Everyone’s has their own comfort level. Stretch beyond yours. Live your life to impress yourself, not others.
Do you remember your first job? Or the first time you won a match or game? Our achievements create unique emotional impressions.
Celebrating moments of pride creates more than happy memories. It’s also the fuel that motivates you to achieve more.
In The Power of Moments, the Heath brothers tell the story of a couple that celebrated fights. They looked back and remembered all the initial tensions they had. It made sense to celebrate how they overcame the obstacles.
What are your moments of pride? Every small victory is worth celebrating. Acknowledging your achievements turns them into a long-lasting memory.
Moments of elevation are experiences that rise above our routine. They make us feel engaged, joyful, amazed, and motivated.
The Seth Brothers encourage us to create moments of elevation.
Raise the stakes by competing in a sporting event rather than watching it. Boost your sensory appeal by attending live concerts, visiting a museum, or trying new foods.
Break the script. Stretch your mind by doing different things or doing things differently.
Research shows that when older people reflect on their lives, most of what they remember happened between ages 15 and 30. We tend to live on autopilot — time and events blur when nothing meaningful happens.
Neuroscientist David Eagleman says that when you inject novelty into your life, you prevent the blur. When we pay attention or do something new, time slows down.
Explore life. Take that turn, don’t overthink decisions. But remember to return where it feels like home.
Discovering new restaurants is exciting. But your go-to dining place can create long-lasting memories too. Familiar doesn’t have to mean boring. How we do things can turn them into a memorable experience, or not.
Don’t get obsessed about creating memories. Crafting happy, long-lasting ones is not about Instagramming everything you see or do. But to live experiences that will make your life richer.
As Andy Goldsworthy said, “A stone is ingrained with geological and historical memories.” Happy memories include both novel and familiar experiences.
It’s not what happened but how it ended that matters.
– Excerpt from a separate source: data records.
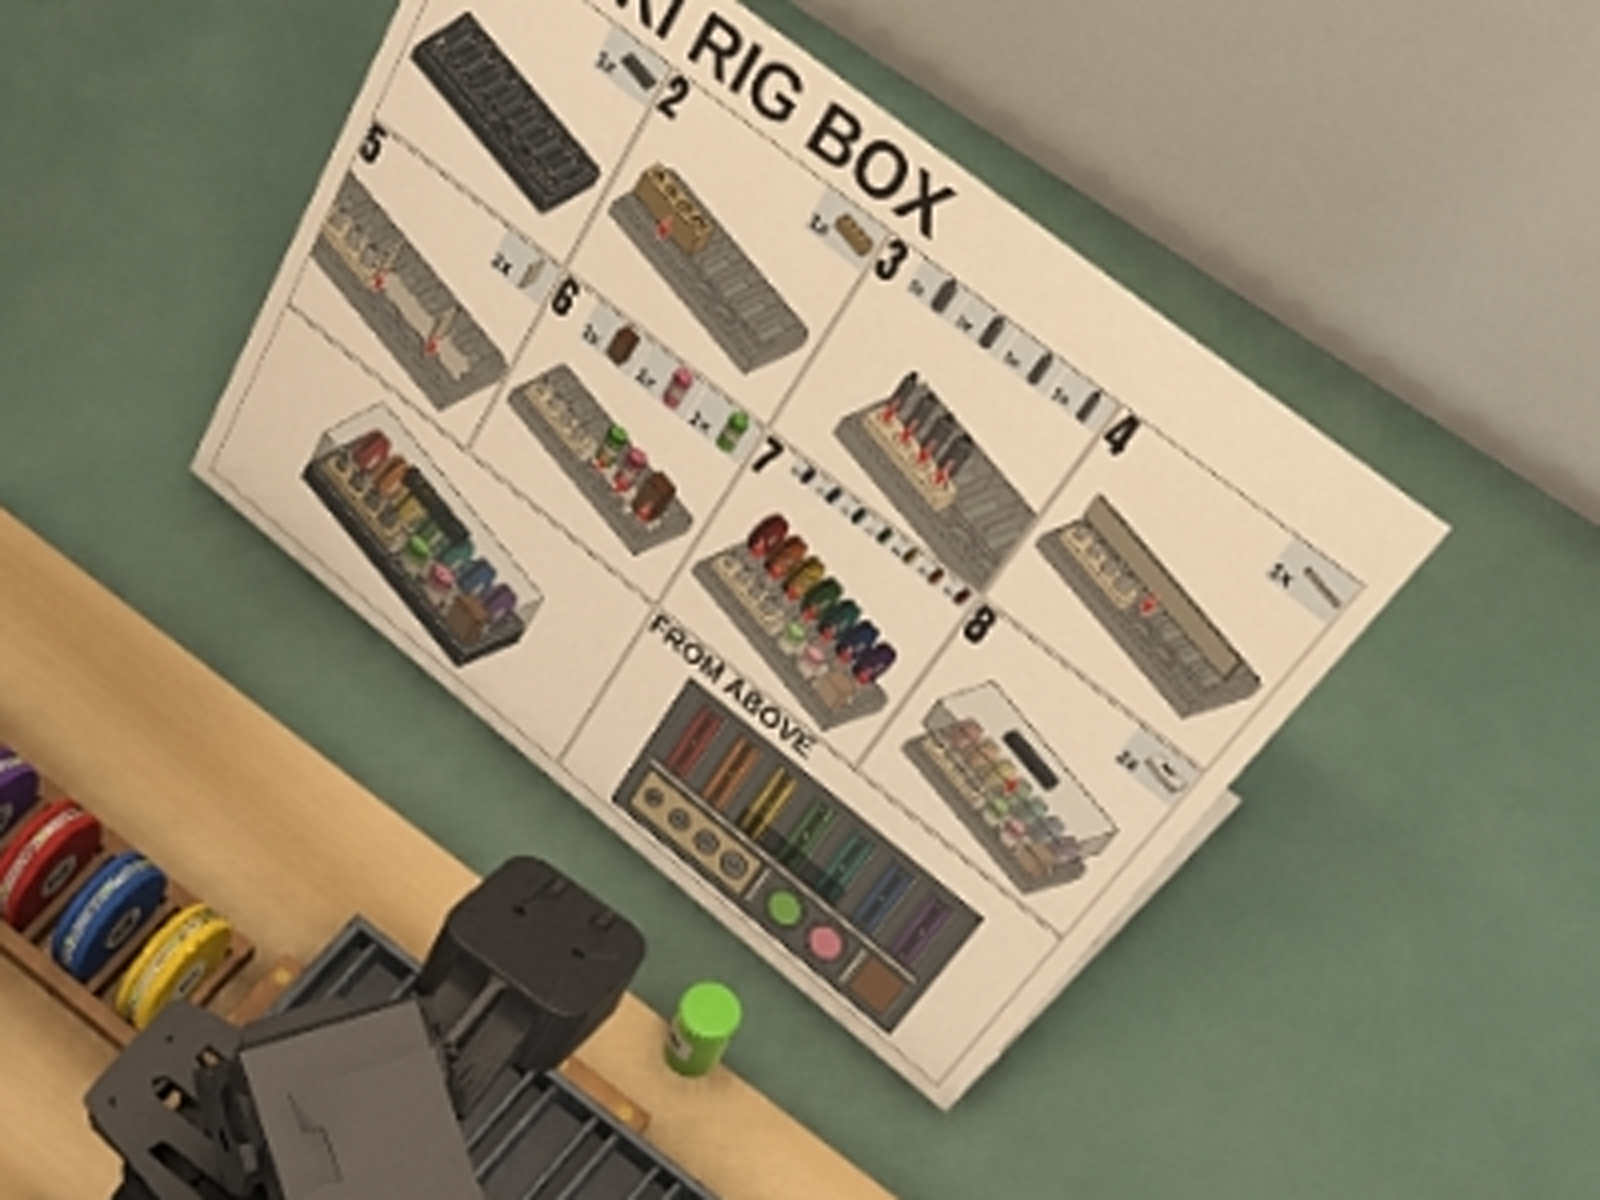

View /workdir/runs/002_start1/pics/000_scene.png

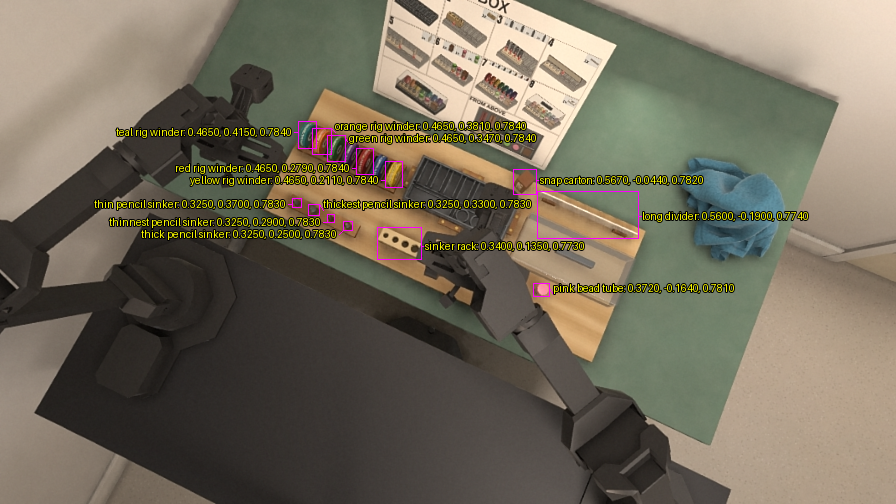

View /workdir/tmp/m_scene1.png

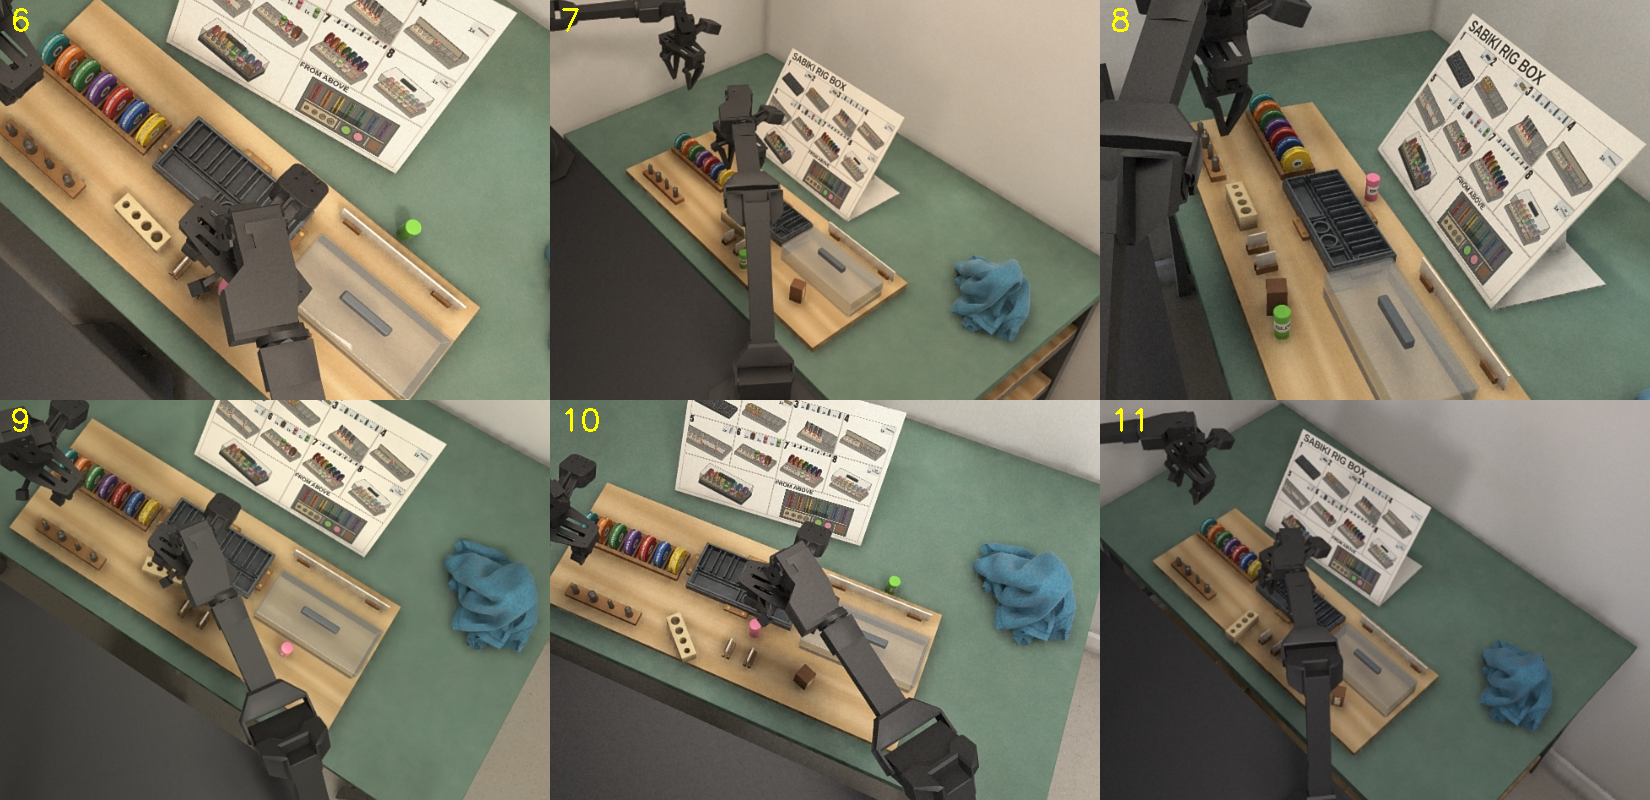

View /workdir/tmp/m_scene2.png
We remember a story, not the whole event.
Struggling makes us feel closer to other people. Anthropologist Dimitris Xygalatas found that groups that struggle together grow together.
When Oliver Poon passed away at age 3, his parents donated his fund to the place he loved the most: the Chicago Public Library. In return, they asked for a commemorative plaque but got much more.
The Opie Food Truck has become a major attraction at the children’s library. But also a happy memory for his family. It’s a peaceful memory to see so many children playing in this tribute to ‘Opie’ while having a plastic taco or pizza slice.
Sharing and reliving memories help keep experiences alive.
Researchers from Johns Hopkins University developed a new theory about how we store memories.
Memories are transformed each time we visit them. A memory is first encoded by a group of neurons. Each time we recall it, we activate a similar, but not identical set of neurons.
Where we store our memories in our brain, matters more than its age or type.
Neurons that are frequently activated become part of the permanent memory trace. By reliving them, we turn happy memories into long-lasting ones.
What’s your life purpose? What’s the impact you want to create in the world?
And by the world, I mean those around you. You don’t need to be Gandhi to make the world a better place.
I’m not saying, “seize the day.” But encouraging you to live your life with a purpose. Live without regrets.
The exercise of writing your obituary is a powerful way to create a memorable life backward. Define how you want to be remembered. And live your life honoring your (future) obituary.
Memories make life more meaningful. Life is all about balance. We need both meaningful and memorable experiences.
Sometimes we choose, other times memories choose us.
Rumi said it best, “What I want also wants me, is looking for me and attracting me.”
Create memories worth remembering. Live your life as you want to be remembered. Happy memories last forever; don’t make room for regret.